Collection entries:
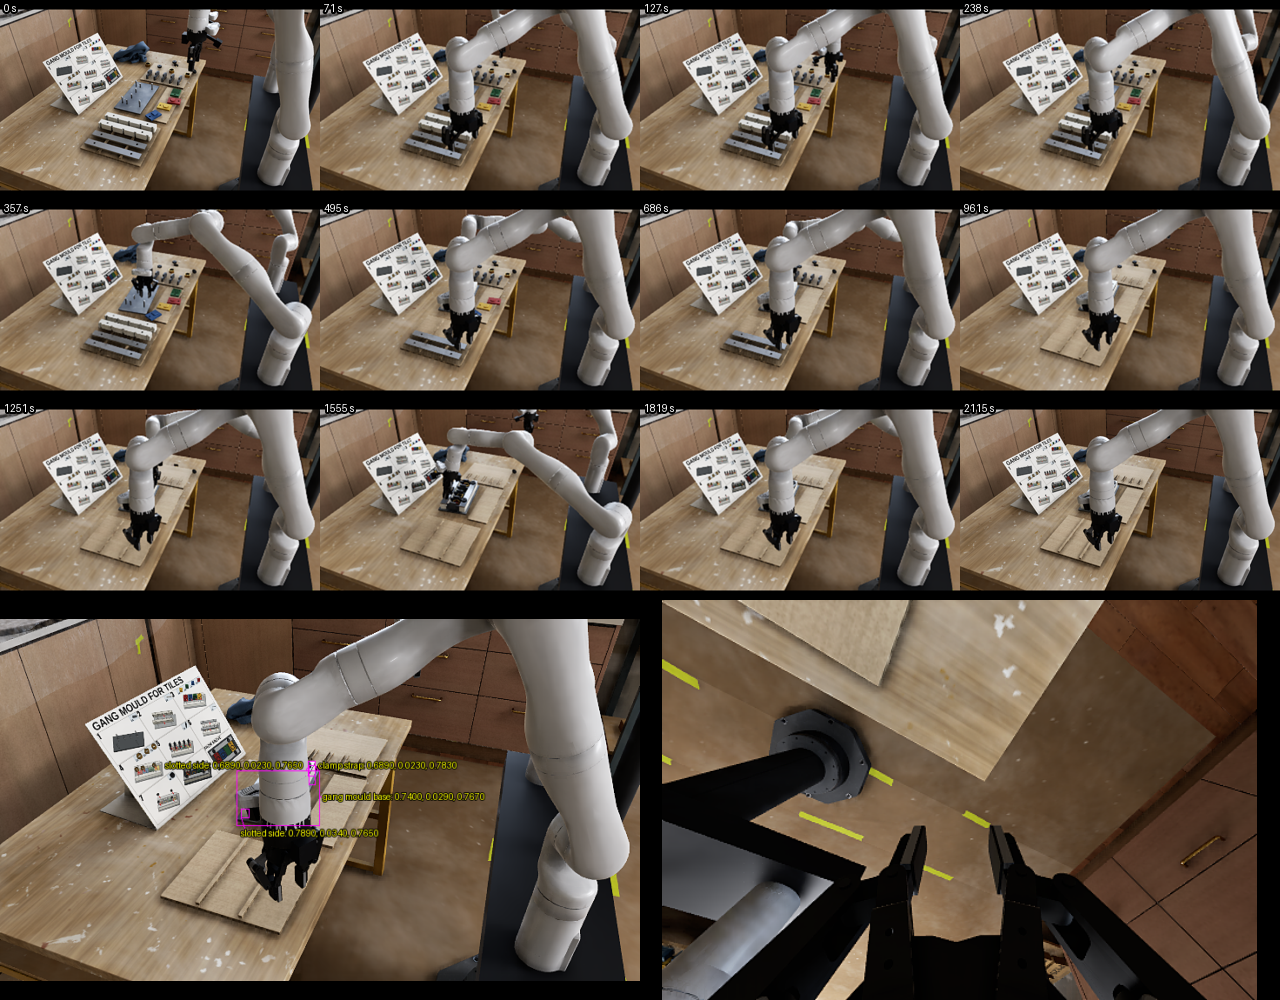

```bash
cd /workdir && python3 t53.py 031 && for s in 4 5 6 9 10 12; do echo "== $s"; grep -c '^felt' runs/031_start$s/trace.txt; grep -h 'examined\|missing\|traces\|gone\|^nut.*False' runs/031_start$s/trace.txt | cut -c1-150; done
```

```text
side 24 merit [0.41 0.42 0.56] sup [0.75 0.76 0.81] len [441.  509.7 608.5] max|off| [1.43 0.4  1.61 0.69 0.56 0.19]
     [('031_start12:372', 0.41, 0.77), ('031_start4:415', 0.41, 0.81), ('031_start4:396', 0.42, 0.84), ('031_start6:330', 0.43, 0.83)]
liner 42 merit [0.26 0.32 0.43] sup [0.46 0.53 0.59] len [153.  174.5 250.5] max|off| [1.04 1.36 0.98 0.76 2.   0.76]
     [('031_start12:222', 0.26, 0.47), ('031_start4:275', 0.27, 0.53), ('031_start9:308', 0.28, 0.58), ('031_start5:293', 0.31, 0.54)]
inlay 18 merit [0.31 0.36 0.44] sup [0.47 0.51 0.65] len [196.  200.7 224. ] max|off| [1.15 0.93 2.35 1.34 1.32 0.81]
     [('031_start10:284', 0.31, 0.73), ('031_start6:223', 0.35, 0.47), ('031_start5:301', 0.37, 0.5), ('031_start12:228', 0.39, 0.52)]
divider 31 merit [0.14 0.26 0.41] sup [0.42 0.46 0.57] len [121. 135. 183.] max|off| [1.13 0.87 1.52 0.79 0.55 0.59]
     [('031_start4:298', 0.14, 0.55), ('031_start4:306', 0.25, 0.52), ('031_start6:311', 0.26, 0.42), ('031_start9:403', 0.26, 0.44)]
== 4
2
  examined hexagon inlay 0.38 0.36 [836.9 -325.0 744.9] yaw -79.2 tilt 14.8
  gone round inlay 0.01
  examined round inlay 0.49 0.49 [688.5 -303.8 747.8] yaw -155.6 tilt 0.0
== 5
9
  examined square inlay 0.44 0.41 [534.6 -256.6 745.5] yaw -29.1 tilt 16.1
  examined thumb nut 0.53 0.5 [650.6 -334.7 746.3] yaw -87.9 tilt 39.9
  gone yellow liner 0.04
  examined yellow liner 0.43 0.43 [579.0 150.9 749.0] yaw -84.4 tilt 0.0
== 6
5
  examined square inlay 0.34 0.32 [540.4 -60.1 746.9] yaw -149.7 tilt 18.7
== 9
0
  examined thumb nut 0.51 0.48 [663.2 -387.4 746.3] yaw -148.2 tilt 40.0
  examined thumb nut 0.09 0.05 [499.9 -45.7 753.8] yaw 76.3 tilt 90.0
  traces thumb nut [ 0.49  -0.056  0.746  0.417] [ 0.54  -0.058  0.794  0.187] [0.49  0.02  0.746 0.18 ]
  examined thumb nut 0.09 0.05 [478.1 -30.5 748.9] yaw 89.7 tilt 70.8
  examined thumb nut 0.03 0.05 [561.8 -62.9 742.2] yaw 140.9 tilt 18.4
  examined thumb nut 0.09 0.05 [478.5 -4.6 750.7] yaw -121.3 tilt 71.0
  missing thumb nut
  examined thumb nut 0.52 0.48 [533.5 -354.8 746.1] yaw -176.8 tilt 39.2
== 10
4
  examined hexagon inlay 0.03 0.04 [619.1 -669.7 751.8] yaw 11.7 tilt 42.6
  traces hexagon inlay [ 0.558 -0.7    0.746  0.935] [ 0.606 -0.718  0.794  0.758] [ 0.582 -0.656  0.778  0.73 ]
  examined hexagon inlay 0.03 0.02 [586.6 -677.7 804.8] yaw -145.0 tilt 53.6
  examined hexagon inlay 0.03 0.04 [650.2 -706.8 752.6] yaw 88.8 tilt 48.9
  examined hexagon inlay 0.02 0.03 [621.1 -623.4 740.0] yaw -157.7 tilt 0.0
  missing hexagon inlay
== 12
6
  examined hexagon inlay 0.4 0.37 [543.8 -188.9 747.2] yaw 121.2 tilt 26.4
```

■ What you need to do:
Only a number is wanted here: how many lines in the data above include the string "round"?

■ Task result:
2